Table 7 presents a detailed analysis of different backbone architectures, comparing their computational requirements in terms of parameters, FLOPs, and inference time. Although ResNet-101 and Swin-S have similar parameter counts (83.1 M and 84.7 M, respectively), ResNet-101 achieves faster inference at 175.2 ms per image compared to 177.1 ms for Swin-S. The computational burden is also reflected in FLOPs, with Swin-S requiring 61.7 G operations against ResNet-101’s 60.8 G, highlighting the cost of self-attention mechanisms.
It should be emphasized that blade casting radiographic inspection is typically conducted as an offline quality control process after manufacturing completion, rather than a real-time detection task during production. In this industrial context, each blade undergoes a comprehensive post-manufacturing inspection where detection accuracy is paramount. Missed defects or false negatives can lead to catastrophic consequences in aircraft engine operation, making segmentation precision the primary concern over inference speed. The additional computational cost of transformer-based architectures is therefore acceptable and justified, as the inspection workflow permits sufficient processing time while the accuracy gains directly contribute to enhanced safety assurance. Despite these computational trade-offs, Swin-S and Swin-B strike a favorable balance between accuracy and efficiency. While they require marginally more processing time, their performance remains adequate for blade casting defect detection tasks, where segmentation accuracy is prioritized over speed.
5. Conclusions
This study introduces a novel SFCF-Net framework for automated blade casting defect segmentation in industrial radiographic inspection, addressing three critical challenges. The proposed framework integrates three key technical innovations: (1) The SCC module effectively mitigates poor image quality through a memory-guided gated mechanism that selectively filters noise and misaligned information, enabling robust delineation of defect boundaries under degraded imaging conditions. (2) The CRC module tackles defect discrimination challenges arising from intraclass variance and interclass similarity through a dual-stage attention mechanism that models intra-modal and inter-modal dependencies. (3) The AWA module captures irregular defect geometries via bidirectional rectangular windows that expand receptive fields along different orientations, addressing the constraints of conventional square window attention.
Comprehensive experiments on the ATBCD-Seg and NEU-Seg datasets demonstrate that SFCF-Net exhibits promising performance across multiple evaluation metrics, consistently outperforming existing state-of-the-art methods and meeting real-world needs for automated quality control in blade manufacturing.

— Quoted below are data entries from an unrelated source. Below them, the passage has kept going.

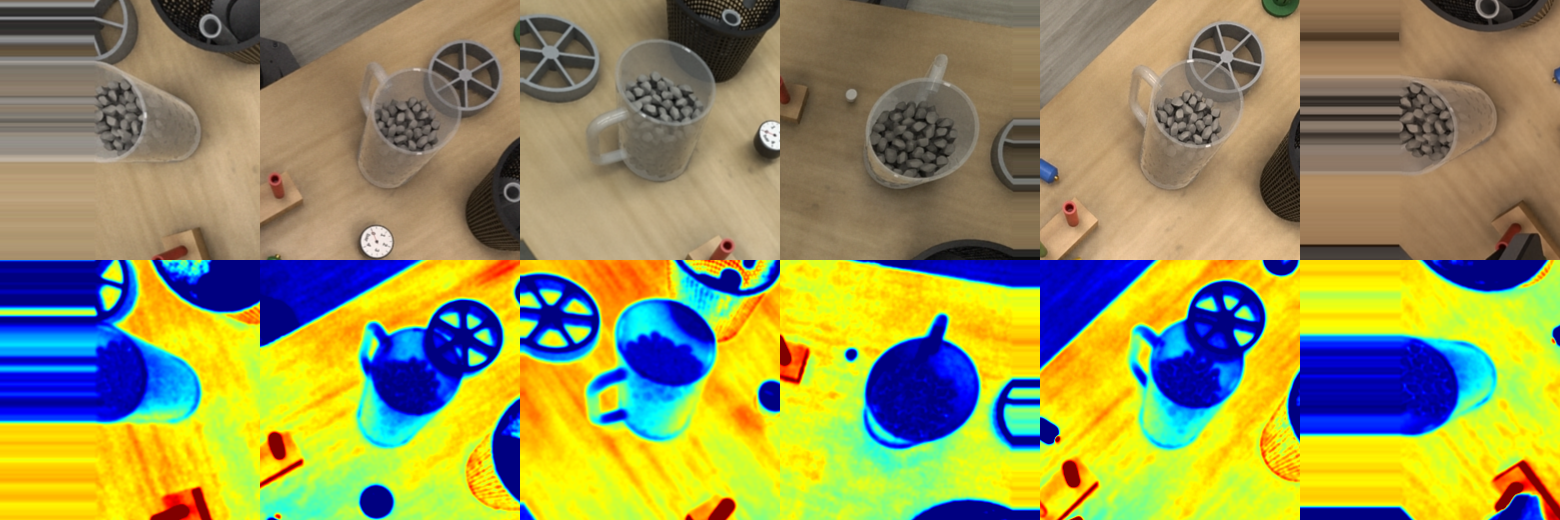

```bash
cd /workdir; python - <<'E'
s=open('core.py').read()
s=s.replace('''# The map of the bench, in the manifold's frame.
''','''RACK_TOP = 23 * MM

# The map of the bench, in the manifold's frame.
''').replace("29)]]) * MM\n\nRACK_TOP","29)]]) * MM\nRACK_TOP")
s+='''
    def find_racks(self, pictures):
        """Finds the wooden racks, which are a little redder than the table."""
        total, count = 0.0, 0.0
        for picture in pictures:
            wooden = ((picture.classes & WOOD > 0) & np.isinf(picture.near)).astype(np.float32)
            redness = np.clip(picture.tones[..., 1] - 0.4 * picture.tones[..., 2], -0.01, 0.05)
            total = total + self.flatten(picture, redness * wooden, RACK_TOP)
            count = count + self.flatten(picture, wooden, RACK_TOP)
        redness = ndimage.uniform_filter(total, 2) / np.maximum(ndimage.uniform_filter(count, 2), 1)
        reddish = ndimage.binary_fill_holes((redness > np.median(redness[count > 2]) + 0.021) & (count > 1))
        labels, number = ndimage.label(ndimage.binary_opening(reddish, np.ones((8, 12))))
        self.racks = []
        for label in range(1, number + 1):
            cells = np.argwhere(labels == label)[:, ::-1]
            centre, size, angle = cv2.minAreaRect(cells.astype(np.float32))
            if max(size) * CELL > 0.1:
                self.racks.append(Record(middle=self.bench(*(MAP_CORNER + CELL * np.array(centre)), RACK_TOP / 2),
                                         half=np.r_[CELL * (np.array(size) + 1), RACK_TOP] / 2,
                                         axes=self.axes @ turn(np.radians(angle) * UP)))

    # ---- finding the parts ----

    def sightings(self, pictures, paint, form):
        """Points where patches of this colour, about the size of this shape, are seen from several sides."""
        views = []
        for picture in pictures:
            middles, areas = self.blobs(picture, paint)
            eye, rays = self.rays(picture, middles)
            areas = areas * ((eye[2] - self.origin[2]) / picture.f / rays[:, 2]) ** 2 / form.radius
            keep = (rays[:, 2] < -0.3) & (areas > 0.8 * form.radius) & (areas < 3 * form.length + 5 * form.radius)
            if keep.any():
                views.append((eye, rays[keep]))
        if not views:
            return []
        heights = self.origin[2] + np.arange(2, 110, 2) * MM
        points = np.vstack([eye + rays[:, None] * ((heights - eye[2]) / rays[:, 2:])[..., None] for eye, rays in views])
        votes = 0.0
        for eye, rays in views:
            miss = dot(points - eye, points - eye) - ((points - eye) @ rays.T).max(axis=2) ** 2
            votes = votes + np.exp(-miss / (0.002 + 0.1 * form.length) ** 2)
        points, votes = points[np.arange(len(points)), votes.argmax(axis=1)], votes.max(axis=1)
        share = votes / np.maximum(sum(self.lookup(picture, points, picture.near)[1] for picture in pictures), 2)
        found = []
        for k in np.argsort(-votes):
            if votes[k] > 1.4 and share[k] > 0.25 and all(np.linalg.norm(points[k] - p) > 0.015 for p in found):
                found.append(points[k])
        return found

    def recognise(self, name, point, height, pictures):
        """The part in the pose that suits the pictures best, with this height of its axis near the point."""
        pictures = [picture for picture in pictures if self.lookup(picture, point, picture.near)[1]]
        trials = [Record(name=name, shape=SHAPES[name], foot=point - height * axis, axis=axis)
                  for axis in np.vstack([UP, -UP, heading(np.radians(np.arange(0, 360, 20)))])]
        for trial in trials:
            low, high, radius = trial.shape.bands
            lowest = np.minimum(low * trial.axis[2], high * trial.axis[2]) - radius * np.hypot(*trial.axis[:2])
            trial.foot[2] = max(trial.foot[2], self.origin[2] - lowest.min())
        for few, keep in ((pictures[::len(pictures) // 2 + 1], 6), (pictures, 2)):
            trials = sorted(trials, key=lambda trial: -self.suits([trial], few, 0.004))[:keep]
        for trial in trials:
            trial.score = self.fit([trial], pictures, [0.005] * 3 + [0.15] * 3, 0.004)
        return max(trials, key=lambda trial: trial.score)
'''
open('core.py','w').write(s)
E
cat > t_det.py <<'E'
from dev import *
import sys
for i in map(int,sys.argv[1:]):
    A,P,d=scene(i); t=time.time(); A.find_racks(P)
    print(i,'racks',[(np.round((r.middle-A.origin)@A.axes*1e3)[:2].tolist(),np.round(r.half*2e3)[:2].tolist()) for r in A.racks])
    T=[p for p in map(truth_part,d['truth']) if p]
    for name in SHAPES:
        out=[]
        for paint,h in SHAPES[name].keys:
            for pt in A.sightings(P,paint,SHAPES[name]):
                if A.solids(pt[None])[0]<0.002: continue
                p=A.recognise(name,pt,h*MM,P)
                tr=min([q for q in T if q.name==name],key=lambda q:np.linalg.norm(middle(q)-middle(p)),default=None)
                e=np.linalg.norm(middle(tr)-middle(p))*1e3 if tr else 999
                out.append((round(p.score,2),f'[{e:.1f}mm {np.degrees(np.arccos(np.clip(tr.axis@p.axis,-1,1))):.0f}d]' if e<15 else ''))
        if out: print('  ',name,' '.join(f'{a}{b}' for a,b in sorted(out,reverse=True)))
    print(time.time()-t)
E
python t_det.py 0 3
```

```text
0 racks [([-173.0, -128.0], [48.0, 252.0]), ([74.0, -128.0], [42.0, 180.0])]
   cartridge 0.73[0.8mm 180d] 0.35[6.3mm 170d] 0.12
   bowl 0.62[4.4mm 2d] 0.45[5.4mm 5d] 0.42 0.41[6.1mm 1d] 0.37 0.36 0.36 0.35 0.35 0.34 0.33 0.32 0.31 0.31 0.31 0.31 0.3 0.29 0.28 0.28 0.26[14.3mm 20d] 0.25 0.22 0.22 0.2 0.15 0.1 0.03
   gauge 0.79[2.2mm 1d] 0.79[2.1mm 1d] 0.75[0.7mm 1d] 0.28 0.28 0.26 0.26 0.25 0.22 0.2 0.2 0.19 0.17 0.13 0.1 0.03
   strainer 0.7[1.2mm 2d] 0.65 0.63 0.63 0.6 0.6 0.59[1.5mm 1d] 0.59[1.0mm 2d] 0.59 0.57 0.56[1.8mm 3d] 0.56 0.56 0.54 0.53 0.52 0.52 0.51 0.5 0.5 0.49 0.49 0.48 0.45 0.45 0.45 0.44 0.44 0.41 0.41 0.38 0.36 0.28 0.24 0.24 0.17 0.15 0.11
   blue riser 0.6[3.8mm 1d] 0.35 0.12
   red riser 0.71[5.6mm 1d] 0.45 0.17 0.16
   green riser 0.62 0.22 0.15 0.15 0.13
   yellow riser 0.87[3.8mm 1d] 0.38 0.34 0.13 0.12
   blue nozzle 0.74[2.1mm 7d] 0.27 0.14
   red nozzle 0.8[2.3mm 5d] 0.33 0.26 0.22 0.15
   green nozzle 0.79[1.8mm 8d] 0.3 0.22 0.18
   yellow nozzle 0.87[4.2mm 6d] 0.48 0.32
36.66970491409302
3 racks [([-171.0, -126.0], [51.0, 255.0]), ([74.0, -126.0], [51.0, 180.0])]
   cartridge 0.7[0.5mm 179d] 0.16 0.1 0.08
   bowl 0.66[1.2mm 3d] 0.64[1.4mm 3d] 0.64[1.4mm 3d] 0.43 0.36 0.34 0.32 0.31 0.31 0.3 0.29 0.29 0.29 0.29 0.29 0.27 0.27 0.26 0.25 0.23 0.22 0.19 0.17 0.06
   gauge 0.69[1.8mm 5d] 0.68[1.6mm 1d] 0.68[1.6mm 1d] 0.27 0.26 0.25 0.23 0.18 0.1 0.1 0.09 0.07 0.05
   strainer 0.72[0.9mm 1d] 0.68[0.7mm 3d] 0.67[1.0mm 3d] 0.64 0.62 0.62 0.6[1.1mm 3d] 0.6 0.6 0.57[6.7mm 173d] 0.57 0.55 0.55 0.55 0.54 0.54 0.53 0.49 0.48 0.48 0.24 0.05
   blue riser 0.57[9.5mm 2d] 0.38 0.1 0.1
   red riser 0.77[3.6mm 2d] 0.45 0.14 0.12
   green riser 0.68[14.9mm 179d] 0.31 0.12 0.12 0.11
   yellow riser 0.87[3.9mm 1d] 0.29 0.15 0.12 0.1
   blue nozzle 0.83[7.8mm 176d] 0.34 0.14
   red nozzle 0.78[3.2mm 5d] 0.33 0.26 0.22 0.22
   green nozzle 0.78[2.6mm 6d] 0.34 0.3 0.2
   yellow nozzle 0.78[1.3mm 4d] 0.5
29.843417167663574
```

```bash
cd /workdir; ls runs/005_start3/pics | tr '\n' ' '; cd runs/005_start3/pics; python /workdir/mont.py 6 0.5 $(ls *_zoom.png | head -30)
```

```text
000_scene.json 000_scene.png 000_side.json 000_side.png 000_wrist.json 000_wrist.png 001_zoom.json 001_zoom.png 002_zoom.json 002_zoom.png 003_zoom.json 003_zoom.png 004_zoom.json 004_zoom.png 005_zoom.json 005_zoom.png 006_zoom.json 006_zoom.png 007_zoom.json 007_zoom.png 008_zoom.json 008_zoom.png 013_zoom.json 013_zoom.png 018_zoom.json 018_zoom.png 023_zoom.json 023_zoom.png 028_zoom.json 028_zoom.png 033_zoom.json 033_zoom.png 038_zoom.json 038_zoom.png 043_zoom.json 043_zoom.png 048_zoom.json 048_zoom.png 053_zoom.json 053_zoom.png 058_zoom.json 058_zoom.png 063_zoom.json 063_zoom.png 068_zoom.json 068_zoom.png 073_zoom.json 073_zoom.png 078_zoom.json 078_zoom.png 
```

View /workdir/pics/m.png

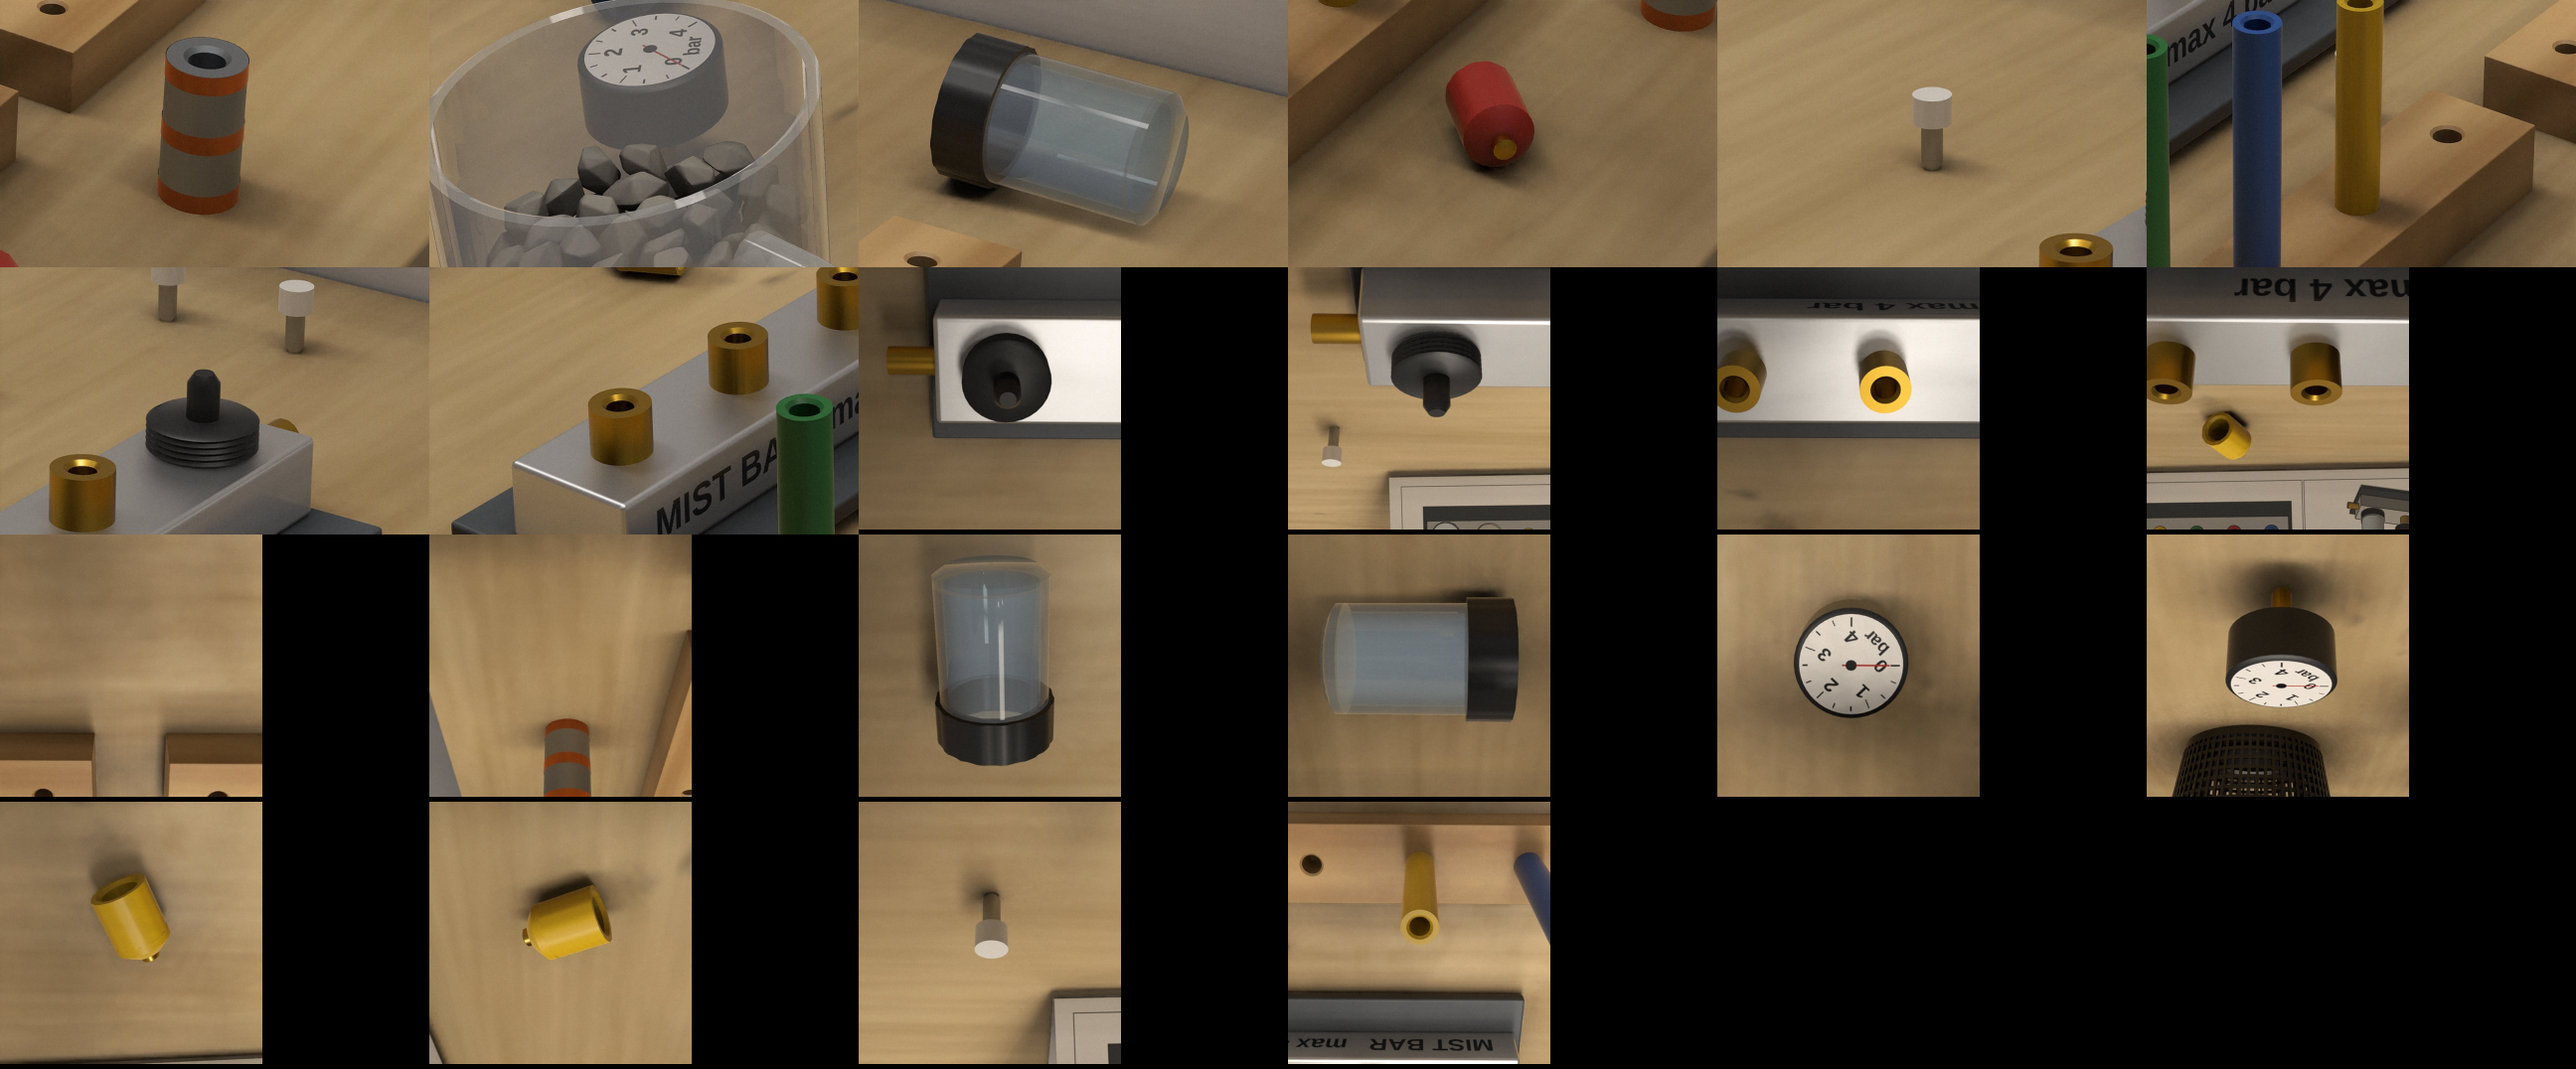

Future work will focus on several directions to further advance the practical applicability. (1) Developing weakly supervised and semi-supervised learning approaches to reduce the dependency on extensive pixel-level annotations, which are extremely time-consuming and labor-intensive in radiographic inspection. (2) Exploring zero-shot and open-set learning methodologies to enable the detection of previously unseen defect categories without requiring additional labeled training data, thereby enhancing the model’s adaptability to emerging defect patterns in production environments. (3) Investigating the large foundation models to leverage their powerful representation capabilities for improved generalization across diverse casting conditions and defect manifestations. Through these advanced methods, we aim to further advance aircraft engine blade defect detection technology, ensuring aviation safety and the efficient operation of equipment.